CORRESP 1 filename1.htm corresp
GENOMIC HEALTH, INC.
301 Penobscot Drive
Redwood City, California 94063
October 27, 2010
VIA EDGAR
Tia Jenkins
Senior Assistant Chief Accountant
Securities and Exchange Commission
Division of Corporation Finance
100 F. Street, N.E.
Washington, D.C. 20549
Re:   Genomic Health, Inc.
Form 10-K for fiscal Year Ended December 31, 2009
Filed March 15, 2010
File No. 000-51541
Definitive Proxy Statement on Schedule 14A
Filed April 29, 2010
File No. 000-51541
Dear Ms. Jenkins:
     This letter sets forth the response of Genomic Health, Inc. (the “Company”) to the comment received from the staff (the “Staff”) of the Securities and Exchange Commission (the “Commission”) in its letter to the Company dated September 30, 2010. To facilitate your review of the Company’s response to the Staff’s comment, we have reproduced below the Staff’s comment followed by the Company’s response.
Form 10-K for fiscal Year Ended December 31, 2009
Item 7. Management’s Discussion and Analysis of Financial Condition and Results of Operations
Critical Accounting Policies and Significant Judgments and Estimates
General, page 50
1.   We note your response to our previous comment one. However, considering the significant percentage of product revenues you recognize upon cash collection, disclosure of amounts billed but not recognized for tests where services have been performed and results have been delivered is an important element that would enhance an investors’ understanding of your business, potential future revenues and performance.
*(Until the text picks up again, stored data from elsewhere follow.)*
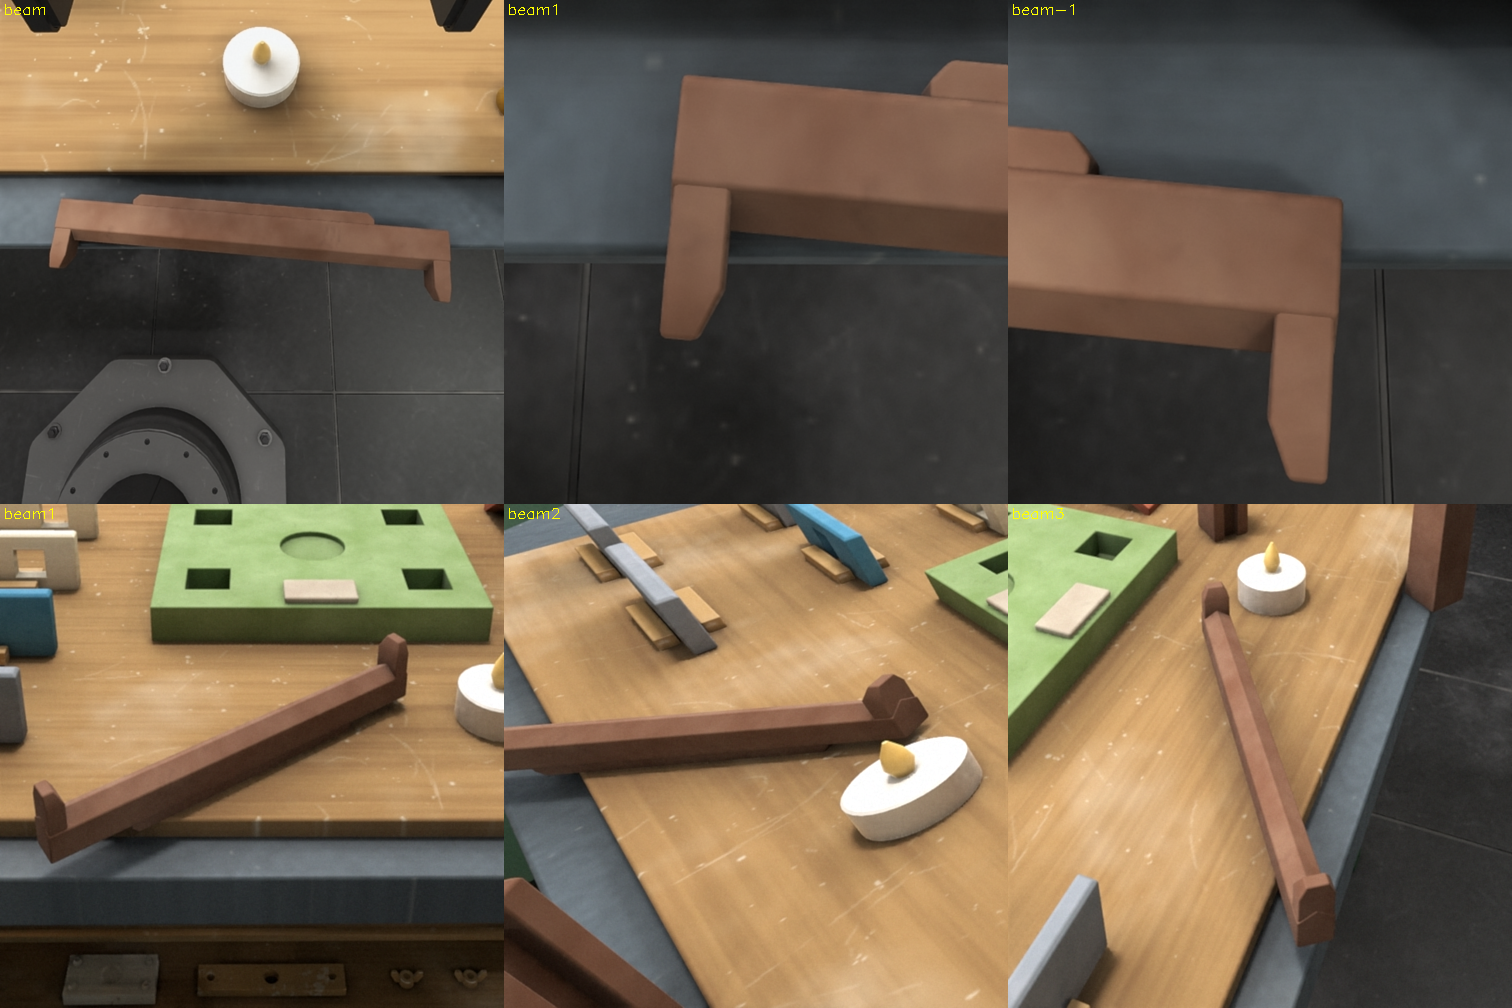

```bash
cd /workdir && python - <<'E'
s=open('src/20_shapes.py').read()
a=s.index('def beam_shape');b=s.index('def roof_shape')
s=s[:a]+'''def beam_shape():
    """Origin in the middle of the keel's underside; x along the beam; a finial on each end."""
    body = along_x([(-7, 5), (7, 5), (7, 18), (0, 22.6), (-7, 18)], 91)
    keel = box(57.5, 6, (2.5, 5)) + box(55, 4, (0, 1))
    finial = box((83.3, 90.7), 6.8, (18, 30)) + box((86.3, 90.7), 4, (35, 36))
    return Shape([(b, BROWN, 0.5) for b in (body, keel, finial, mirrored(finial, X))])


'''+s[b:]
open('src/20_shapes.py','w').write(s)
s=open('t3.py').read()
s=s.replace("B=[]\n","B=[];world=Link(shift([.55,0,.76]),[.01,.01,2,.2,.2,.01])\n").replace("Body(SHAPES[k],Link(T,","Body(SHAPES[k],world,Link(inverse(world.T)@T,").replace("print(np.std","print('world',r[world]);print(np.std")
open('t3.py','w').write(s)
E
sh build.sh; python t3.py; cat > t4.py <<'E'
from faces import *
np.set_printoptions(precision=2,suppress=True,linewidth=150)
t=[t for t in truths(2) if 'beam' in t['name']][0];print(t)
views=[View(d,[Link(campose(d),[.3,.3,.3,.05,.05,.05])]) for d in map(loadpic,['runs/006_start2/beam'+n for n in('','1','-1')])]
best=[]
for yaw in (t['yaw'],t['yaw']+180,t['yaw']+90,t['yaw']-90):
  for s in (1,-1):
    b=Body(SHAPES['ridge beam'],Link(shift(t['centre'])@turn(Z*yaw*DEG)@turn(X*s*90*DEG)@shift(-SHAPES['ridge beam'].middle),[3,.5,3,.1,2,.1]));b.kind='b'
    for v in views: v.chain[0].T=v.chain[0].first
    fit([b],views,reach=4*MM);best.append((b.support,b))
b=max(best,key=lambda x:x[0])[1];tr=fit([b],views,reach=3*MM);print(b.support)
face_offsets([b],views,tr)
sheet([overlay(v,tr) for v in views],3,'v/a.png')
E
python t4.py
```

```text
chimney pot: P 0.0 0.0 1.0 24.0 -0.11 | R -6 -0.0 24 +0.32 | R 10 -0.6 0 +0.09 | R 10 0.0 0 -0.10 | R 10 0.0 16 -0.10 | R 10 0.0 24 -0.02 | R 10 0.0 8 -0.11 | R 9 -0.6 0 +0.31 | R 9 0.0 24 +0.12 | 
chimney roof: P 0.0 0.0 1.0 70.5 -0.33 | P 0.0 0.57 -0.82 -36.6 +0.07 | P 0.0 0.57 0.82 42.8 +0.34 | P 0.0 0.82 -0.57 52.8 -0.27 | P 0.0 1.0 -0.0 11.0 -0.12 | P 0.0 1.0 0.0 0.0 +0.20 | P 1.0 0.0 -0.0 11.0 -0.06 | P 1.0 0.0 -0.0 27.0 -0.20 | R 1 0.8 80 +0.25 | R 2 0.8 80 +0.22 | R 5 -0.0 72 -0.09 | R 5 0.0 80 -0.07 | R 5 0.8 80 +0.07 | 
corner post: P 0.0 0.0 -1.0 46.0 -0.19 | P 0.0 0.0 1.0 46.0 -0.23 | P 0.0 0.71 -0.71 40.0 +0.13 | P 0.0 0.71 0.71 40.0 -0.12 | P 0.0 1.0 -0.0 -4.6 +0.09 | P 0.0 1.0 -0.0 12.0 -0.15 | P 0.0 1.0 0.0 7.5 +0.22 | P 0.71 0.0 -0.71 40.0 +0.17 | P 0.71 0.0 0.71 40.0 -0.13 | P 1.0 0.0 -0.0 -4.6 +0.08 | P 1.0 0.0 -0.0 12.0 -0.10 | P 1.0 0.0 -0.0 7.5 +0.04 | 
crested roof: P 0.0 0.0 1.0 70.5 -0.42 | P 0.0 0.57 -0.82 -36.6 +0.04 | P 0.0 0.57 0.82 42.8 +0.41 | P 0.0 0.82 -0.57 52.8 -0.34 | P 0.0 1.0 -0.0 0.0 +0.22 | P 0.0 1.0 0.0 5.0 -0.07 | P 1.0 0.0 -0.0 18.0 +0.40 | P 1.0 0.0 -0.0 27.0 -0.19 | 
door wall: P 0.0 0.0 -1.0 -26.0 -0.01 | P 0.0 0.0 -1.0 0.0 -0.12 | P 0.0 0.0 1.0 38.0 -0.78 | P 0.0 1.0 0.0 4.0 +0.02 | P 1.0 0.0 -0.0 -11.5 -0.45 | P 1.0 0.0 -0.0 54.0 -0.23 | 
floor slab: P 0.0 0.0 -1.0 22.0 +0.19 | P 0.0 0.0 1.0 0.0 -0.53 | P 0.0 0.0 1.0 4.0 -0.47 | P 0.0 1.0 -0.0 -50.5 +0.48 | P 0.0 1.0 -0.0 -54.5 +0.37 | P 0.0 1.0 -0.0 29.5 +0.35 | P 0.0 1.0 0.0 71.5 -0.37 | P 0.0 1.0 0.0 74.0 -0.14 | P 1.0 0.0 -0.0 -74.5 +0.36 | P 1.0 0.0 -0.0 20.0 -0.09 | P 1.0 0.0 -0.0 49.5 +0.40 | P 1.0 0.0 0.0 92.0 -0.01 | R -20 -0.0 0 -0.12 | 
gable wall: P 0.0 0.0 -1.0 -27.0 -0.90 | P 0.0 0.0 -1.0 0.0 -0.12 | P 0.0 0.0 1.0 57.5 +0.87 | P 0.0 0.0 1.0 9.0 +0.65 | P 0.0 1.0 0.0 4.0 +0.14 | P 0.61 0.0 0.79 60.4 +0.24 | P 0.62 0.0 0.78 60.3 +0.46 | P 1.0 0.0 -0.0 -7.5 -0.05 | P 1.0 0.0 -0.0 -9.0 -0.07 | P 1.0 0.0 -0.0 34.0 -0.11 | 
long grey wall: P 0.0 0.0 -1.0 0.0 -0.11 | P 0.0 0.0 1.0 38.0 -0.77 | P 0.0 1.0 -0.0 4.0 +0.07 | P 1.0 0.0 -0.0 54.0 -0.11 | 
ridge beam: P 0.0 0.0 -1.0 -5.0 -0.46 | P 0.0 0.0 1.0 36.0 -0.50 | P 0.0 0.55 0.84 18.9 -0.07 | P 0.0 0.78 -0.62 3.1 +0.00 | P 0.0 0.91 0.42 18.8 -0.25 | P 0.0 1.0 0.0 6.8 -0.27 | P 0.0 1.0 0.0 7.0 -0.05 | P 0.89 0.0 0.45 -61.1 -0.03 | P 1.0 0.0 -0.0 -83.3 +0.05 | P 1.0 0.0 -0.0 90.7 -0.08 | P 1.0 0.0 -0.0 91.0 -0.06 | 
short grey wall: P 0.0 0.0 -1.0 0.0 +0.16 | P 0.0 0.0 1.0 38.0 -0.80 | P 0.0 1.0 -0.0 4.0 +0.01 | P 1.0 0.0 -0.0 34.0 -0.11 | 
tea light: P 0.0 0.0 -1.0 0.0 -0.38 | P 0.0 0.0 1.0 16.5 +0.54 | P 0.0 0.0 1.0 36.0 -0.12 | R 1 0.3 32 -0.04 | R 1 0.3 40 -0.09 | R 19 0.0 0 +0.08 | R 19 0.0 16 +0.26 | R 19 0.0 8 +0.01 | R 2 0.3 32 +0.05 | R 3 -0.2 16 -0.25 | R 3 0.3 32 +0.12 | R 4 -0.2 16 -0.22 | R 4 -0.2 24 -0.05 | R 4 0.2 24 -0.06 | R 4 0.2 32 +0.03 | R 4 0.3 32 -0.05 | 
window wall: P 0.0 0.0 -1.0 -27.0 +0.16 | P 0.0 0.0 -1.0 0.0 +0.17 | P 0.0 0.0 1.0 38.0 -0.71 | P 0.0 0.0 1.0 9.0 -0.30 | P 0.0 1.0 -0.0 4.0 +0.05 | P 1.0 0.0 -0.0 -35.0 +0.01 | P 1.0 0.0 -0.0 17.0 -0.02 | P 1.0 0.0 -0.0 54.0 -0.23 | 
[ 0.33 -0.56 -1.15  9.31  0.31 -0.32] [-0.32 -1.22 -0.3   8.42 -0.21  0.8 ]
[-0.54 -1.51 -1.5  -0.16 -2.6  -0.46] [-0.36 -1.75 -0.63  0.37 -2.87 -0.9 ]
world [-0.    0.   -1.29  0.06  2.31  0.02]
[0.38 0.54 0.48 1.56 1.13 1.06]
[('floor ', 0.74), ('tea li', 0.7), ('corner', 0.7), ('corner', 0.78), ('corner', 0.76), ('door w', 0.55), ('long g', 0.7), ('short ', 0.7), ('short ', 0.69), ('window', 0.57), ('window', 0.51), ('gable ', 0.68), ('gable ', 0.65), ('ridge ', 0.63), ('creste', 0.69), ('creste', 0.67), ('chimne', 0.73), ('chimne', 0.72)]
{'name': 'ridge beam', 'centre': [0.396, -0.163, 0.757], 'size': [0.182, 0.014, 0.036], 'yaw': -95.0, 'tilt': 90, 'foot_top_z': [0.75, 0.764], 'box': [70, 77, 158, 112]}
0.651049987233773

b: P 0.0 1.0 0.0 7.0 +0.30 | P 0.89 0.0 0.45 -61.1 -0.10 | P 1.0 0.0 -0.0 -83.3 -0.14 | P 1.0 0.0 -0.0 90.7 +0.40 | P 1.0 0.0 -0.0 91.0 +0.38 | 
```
Accordingly,

 


 

Securities and Exchange Commission
October 27, 2010
Page 2
    please provide us with current disclosure and confirm in future filings you will expand your disclosures to include such amounts.
Response:
     In future filings, the Company will include in its discussion of Critical Accounting Policies and Significant Judgments and Estimates disclosure similar to the below:
     As of June 30, 2010, amounts outstanding for tests delivered, net of write-downs and adjustments, which were not recognized as revenue upon delivery because our accrual revenue recognition criteria were not met and which had not been collected totaled approximately $39 million. We cannot provide any assurance as to when, if ever, and to what extent these amounts will be collected.
     We believe the foregoing to be responsive to the Staff’s comment. Please direct any questions or comments regarding this response to the undersigned at 650.569.2290.
     
 
  Sincerely,
 
   
 
   
 
   
 
  /s/ G. Bradley Cole
 
   
 
  G. Bradley Cole
 
  Chief Operating Officer and
 
  Chief Financial Officer
 
  Genomic Health, Inc.
cc:   Kimberly J. Popovits, Genomic Health, Inc.